Çocuk sahibi olabilirler mi?
Hipospadyaslı çocuklar için ne çok sorulan soru çocuk sahibi olup olamayacaklarıdır diyen Dr. Cem Kara “Yanlış tedaviler uygulanmazsa rahatlıkla olabilirler. Özellikle eğriliğin tam düzeltilmesi hem çocuk sahibi olma yönünden, hem de cinsel münasebette sorun olmaması yönünden çok önemlidir. Zamanımızda modern cerrahi prensipler kullanılarak, uygun yöntemler de seçilerek bu hastalar tam şifaya kavuşturulabilmektedir. Zamanından geç tedaviye başlanan ve ehil eller müdahele etmediği için defalarca ameliyat edilmesine rağmen bir türlü tam düzelmeyen çocuklarda bütün hayatlarını etkileyen fiziksel sorunların yanı sıra ciddi ruhi sorunlar da ortaya çıkabilir.”
İdeal tedavi 6 ay - 1,5 yaş arası…
İdeal olarak ameliyatın 6 aylık ile 1,5 yaş arasında yapılabileceğine dikkat çeken Dr. Kara, “Bu yaştaki çocuklarda hem ameliyatın kendisi, hem ameliyat sonrası bakım büyüklere oranla çok daha kolaydır. Özellikle 6. ayını doldurmuş ve henüz emeklemeye ya da yürümeye başlamamış çocuklarda aileler açısından bakım kolaylığı çok belirgindir. Ayrıca bu yaşlarda ameliyat edilerek şifaya kavuşmuş olan hastalar ileride başlarından böyle bir olay geçtiğini de hatırlamazlar. Bu da önemli bir avantajdır. Bu yaşları kaçırmış olan çocuklarda ise daha fazla bekletmeden bir an önce ameliyat yapılmalıdır. Üst yaş sınırı yoktur.” şeklinde konuştu.

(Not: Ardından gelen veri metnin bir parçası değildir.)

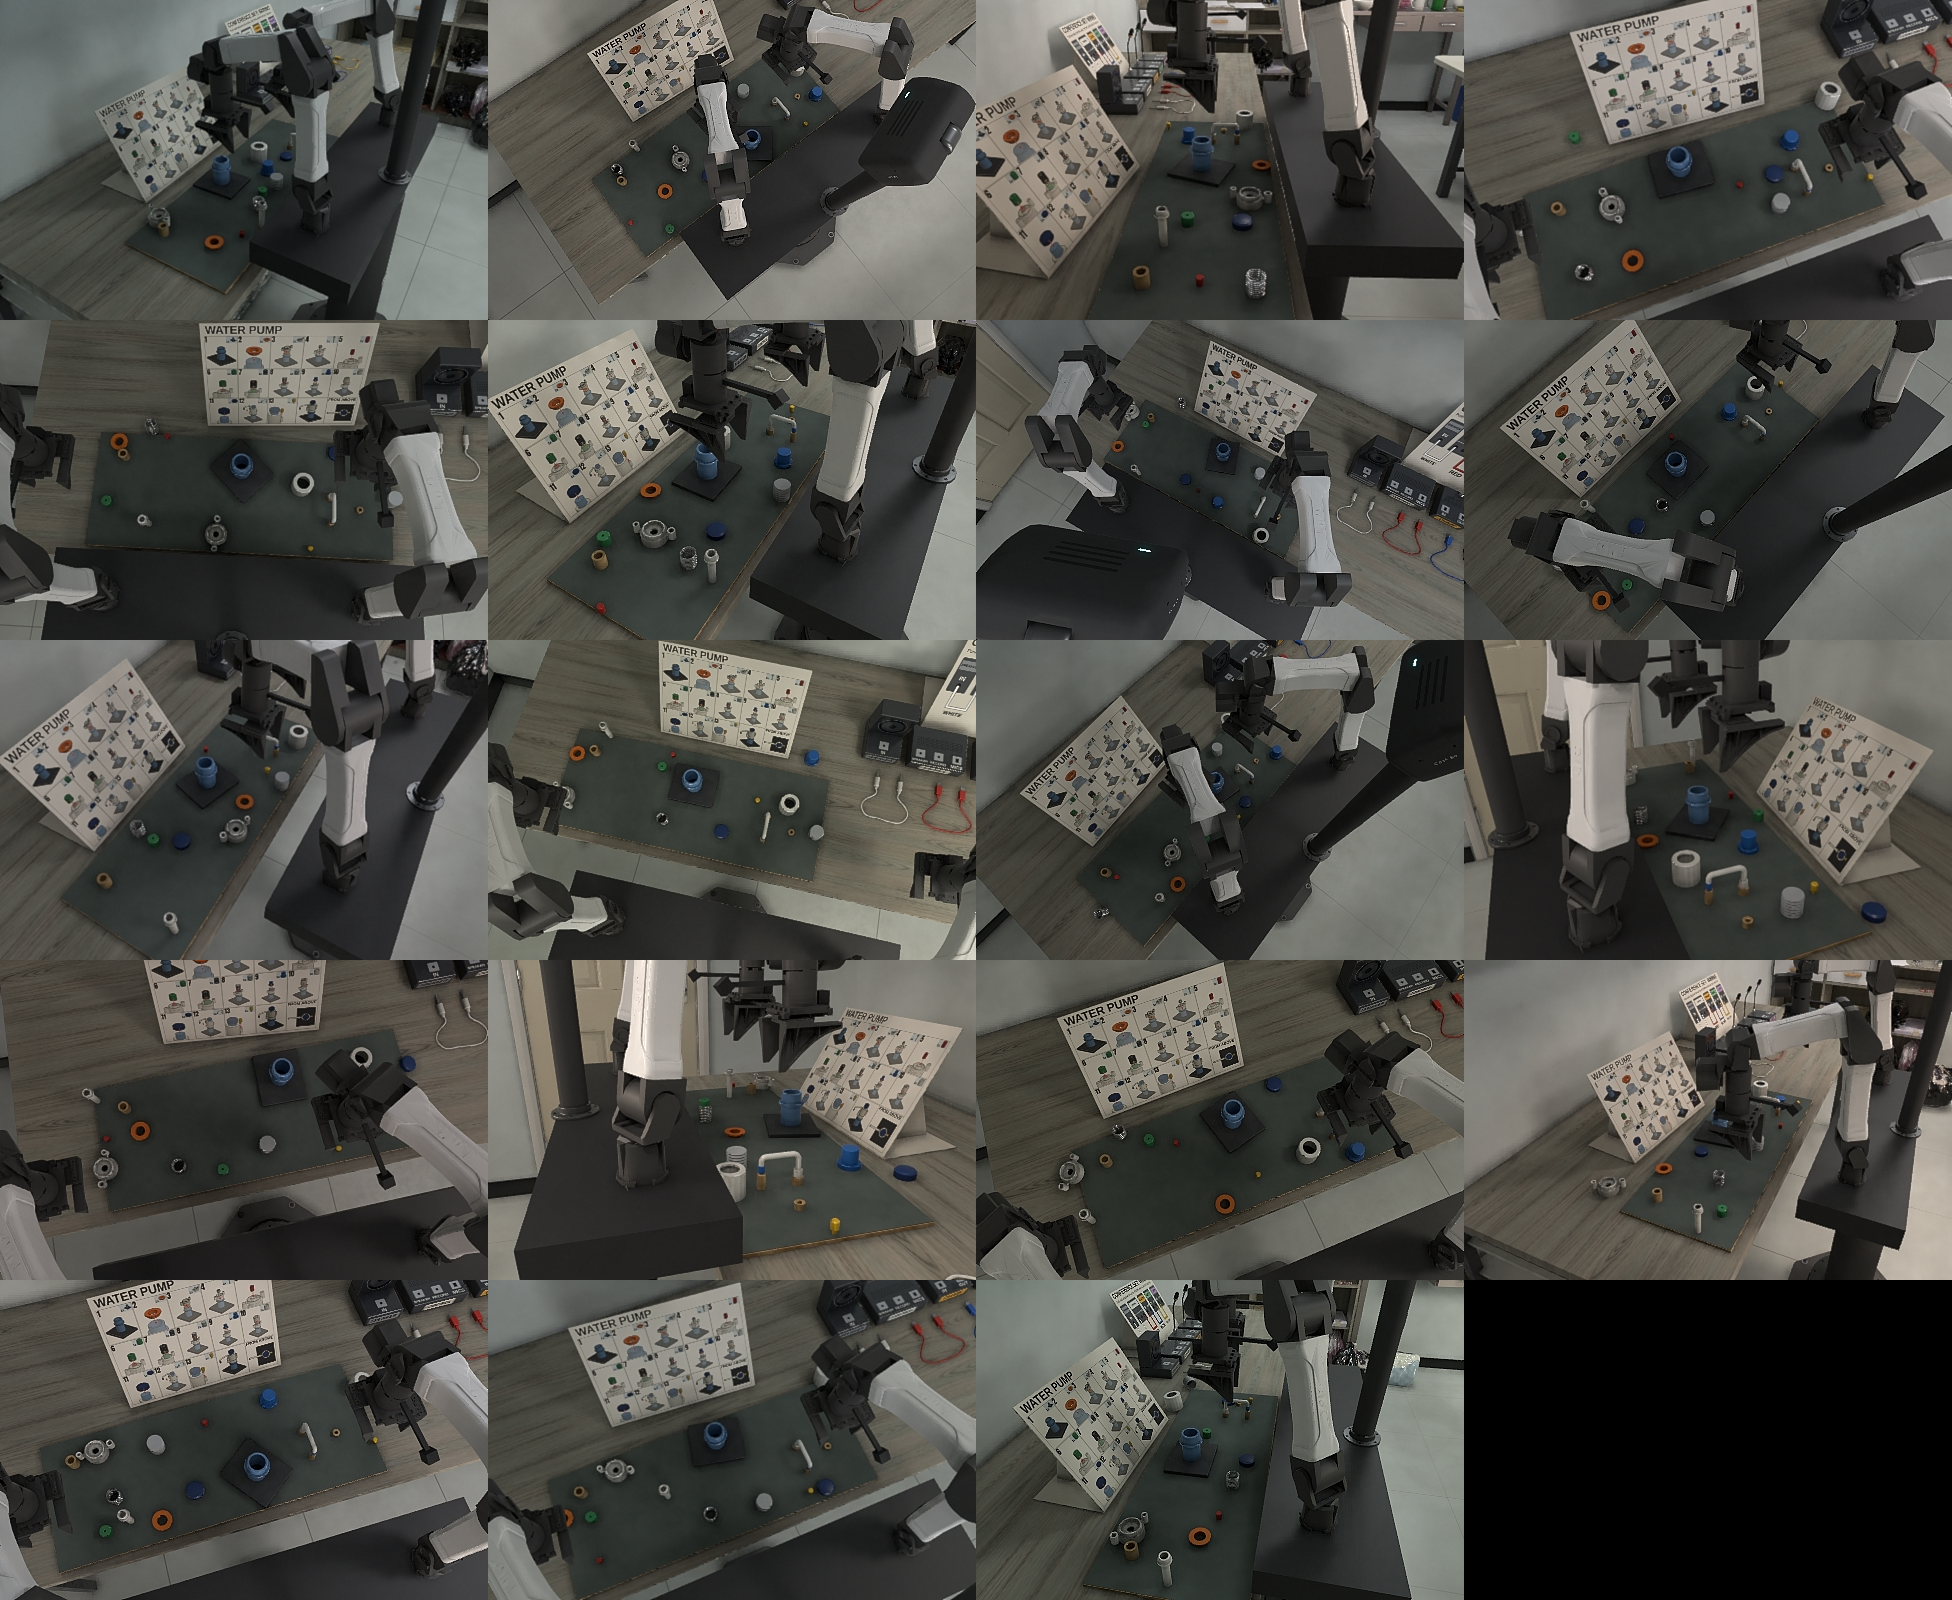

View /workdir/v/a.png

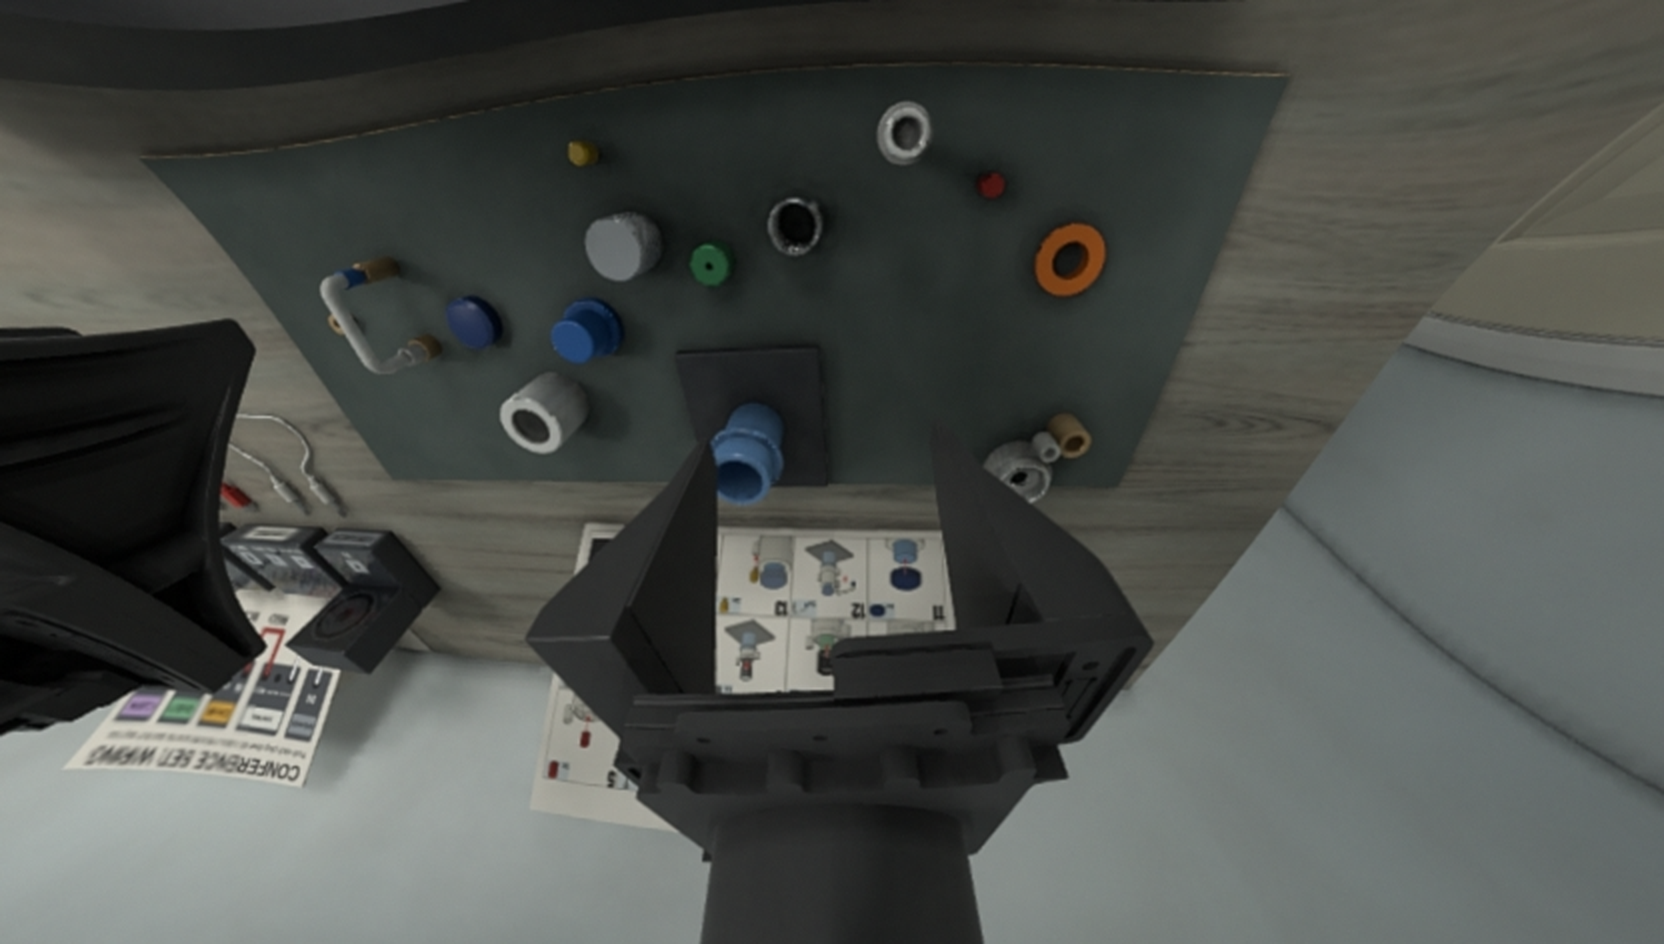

Hipospadyas ameliyatının hedefleri:
-Eğriliği tamamen düzeltilmiş, özellikle sertleşme olduğunda düz bir penis,
-Pipinin tam ucundan karşıya doğru fışkırtarak işeyebilme,
-Ağır anormallik olanlarda pipinin torbaya gömülü görünümünü ortadan kaldırma,
-Dış görünüm olarak sünnetli bir çocuk görünümünü elde etme,
-Böyle bir anormalliğin olduğunun farkına varmadan küçük yaşta tedavi etme.
Dudak ya da yanak mukozasından penis derisi…
Hipospadyaslı hastaların %9 kadarında inmemiş testis ve yine aynı oranda kasık fıtığı birlikte olur diyen Dr. Cem Kara, “Aynı seansta veya ayrı bir ameliyatta bunların da düzeltilmesi gerekir. Ağır hipospadyaslı hastalarda böbrek ve idrar yollarına ait doğumsal anormalliklere normal çocuklara oranla daha fazla rastlanır ve bu nedenle ameliyat öncesi ultrason taraması yapılır. İnmemiş testisle birlikte olan ağır hipospadyaslı hastalarda kromozom analizi ile cinsiyet araştırması yapılmalıdır.” Ameliyat, ehil müesseselerde hayati risk taşımasa da son derece hassas ve ince bir iş olduğunun altını çizen Dr. Kara “Büyüteçli gözlüklerle, özel iplikler kullanılarak bu işte uzmanlaşmış çocuk cerrahları tarafından yapılması gereken bir ameliyattır. En önemli ölçü, bu ameliyatı yapacak cerrahın sadece çocukları ameliyat eden ve bu işte deneyimli bir hekim olmasıdır. Özellikle daha önce başarısız ameliyatlar geçirmiş olan çocukların ameliyatları dokular hırpalanmış olduğu için çok daha zordur. Temel hedef tüm hastalarda kendi dokularını kullanarak sonuca ulaşmak olduğu için, bu zorlu grup hastada cinsel bölgeye ait deri kalmadıysa dudak veya yanak mukozası tamir için kullanılır.”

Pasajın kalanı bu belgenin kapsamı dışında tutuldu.